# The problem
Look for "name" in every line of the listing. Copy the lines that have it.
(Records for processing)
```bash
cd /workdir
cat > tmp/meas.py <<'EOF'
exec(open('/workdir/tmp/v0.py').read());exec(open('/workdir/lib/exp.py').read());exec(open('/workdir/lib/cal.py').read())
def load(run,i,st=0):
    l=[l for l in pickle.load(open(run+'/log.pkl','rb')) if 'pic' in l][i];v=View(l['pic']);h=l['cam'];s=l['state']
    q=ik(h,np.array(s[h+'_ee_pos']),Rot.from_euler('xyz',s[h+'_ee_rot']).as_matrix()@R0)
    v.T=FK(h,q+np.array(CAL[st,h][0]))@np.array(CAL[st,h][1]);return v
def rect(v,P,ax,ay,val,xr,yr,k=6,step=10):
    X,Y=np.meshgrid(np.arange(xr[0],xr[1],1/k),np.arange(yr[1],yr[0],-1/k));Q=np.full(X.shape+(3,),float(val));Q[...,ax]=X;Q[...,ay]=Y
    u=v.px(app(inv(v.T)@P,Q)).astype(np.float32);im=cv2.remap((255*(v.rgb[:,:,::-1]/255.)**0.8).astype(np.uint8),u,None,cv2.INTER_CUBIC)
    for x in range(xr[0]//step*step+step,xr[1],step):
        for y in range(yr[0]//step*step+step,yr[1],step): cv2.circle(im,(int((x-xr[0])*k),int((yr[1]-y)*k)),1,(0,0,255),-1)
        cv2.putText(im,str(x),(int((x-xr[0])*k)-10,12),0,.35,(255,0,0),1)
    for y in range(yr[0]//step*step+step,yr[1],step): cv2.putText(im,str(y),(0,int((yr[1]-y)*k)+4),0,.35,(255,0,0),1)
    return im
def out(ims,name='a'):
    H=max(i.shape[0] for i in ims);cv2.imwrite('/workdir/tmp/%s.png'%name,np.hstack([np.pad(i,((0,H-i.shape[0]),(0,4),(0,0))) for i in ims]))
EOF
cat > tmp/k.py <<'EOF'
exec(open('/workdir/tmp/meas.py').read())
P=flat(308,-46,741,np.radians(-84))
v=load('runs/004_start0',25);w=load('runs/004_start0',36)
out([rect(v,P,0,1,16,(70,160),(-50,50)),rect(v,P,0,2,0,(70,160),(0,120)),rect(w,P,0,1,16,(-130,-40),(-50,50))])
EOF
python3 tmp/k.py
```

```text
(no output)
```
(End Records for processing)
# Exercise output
def out(ims,name='a'):
    H=max(i.shape[0] for i in ims);cv2.imwrite('/workdir/tmp/%s.png'%name,np.hstack([np.pad(i,((0,H-i.shape[0]),(0,4),(0,0))) for i in ims]))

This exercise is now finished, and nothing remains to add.